Vengono da tutto il continente e si conoscono da anni perché il settore in cui lavorano è molto specifico e le skills (“super-verticali”) sono sempre le stesse.

Collaborano e si interfacciano positivamente: alcuni sono amici, altri erano compagni di dottorato e hanno fatto un lungo pezzo di strada insieme continuando a scambiarsi feedback su come gestire prima i “neutroni” e poi i “figli”.

Provengono da nazioni diverse, lavorano in ambito internazionale e hanno mantenuto una “connessione” che negli anni li ha portati ad essere più aperti, più comprensivi e
maggiormente efficienti nel lavoro di squadra.
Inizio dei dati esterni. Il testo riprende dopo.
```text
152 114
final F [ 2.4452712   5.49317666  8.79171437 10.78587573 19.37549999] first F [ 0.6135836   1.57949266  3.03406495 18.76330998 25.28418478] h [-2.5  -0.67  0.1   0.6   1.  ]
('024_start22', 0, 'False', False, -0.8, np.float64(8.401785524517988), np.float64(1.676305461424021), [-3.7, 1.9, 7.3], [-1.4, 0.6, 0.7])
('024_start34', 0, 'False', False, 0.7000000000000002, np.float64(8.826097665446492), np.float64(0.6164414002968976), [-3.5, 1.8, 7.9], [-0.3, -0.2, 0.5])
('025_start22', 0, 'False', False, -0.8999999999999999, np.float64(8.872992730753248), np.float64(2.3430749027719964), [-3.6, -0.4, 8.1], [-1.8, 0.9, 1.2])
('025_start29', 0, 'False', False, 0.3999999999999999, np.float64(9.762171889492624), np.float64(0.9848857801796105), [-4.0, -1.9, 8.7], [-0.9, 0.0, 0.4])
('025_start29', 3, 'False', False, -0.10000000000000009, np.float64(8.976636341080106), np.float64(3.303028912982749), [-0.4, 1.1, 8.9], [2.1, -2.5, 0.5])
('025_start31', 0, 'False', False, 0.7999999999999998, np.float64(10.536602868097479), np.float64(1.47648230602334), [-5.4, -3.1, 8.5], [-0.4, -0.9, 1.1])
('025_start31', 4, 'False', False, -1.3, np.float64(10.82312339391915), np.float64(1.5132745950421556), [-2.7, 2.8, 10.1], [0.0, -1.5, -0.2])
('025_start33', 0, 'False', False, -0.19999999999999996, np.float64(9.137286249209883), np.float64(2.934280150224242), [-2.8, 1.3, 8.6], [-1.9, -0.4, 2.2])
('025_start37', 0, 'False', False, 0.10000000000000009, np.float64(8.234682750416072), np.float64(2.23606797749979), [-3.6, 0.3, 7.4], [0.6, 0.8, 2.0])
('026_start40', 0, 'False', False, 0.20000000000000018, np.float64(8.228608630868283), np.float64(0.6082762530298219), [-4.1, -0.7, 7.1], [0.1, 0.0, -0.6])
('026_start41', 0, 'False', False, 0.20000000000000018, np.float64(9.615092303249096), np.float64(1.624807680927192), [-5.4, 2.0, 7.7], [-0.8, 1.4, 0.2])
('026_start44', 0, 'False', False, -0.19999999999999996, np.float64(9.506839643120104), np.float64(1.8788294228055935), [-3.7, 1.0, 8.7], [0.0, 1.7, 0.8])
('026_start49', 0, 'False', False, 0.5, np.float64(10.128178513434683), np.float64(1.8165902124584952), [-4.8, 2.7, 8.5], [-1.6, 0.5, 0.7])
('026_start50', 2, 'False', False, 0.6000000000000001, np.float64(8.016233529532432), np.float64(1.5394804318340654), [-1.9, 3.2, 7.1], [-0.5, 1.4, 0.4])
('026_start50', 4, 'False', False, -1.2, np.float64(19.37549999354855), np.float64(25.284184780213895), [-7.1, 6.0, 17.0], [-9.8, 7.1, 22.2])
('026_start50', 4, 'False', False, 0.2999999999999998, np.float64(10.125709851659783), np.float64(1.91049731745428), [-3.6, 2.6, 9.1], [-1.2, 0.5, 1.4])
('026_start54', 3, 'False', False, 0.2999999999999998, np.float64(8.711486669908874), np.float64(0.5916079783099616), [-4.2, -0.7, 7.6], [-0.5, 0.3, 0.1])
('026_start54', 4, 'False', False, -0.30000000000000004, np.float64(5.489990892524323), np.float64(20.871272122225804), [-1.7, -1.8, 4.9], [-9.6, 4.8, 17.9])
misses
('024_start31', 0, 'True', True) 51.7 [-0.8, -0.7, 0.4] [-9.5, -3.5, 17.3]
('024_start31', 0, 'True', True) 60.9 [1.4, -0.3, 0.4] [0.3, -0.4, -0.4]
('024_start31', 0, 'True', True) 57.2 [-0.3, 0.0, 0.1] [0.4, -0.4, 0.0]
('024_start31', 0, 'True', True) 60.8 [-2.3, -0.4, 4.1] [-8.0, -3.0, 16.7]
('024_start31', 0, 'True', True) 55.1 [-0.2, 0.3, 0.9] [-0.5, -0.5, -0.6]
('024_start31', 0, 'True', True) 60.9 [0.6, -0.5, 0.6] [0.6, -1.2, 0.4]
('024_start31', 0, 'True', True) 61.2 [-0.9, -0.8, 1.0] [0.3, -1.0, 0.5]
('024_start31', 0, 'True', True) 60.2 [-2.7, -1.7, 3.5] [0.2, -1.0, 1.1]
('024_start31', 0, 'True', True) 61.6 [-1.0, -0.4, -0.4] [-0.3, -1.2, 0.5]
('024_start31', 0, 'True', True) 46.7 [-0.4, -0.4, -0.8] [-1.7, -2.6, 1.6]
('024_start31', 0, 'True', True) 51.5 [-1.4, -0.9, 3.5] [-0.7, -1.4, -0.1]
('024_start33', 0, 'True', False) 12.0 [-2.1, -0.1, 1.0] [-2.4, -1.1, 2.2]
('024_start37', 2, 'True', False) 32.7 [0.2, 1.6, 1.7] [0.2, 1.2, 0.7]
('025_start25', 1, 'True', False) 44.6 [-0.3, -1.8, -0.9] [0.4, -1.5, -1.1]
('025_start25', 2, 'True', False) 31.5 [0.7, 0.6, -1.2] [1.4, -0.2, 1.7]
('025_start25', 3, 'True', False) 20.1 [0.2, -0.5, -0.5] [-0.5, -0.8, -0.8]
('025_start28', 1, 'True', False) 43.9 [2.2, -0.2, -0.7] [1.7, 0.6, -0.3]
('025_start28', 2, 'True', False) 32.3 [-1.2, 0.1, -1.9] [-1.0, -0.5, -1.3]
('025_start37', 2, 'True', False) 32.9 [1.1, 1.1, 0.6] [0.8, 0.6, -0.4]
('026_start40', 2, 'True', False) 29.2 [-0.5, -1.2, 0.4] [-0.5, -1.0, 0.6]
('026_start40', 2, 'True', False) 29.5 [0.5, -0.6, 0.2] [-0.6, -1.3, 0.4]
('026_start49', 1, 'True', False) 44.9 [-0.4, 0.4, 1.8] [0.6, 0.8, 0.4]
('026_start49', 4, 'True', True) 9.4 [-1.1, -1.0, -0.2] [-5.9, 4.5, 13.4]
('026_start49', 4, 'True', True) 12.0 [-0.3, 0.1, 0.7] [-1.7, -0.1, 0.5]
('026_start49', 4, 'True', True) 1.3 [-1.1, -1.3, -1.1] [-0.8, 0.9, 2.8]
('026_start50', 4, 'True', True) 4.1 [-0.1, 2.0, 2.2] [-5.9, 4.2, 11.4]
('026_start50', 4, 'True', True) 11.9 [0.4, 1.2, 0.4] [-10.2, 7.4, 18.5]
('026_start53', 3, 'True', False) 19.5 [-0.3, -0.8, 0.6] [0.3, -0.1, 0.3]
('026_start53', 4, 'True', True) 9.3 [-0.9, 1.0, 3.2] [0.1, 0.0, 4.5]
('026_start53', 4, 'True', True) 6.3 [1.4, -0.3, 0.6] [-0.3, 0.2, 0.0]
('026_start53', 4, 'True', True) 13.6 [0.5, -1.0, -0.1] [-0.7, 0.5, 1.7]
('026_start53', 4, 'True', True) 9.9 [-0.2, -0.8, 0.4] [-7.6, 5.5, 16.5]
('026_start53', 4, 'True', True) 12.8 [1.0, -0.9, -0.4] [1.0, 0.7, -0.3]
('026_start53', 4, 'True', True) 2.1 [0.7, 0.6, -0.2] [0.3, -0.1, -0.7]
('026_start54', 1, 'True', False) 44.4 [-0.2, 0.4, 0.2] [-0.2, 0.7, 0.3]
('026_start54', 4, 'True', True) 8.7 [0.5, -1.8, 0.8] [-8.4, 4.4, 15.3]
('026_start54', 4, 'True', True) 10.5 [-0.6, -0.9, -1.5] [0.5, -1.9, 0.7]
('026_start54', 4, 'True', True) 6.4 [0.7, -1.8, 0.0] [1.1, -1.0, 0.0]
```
Non sono una famiglia ma sono una “comunità” (non a caso si parla di “comunità
scientifica”): persone con la propria professionalità e la propria vita privata che hanno imparato a conoscersi nei punti di forza e a rispettarsi nei propri limiti.

Hanno fiducia l’uno nell’altro perché hanno avuto tempo e modo di prendersi le misure nel tempo ma soprattutto condividono la stessa passione e l’obiettivo di creare un impatto nel mondo attraverso i loro studi.

Laddove in azienda spesso si fa fatica ad amalgamare team e a mixare elementi diversi, loro hanno sviluppato la propria ricetta (che ha due ingredienti fondamentali: fiducia e scopo).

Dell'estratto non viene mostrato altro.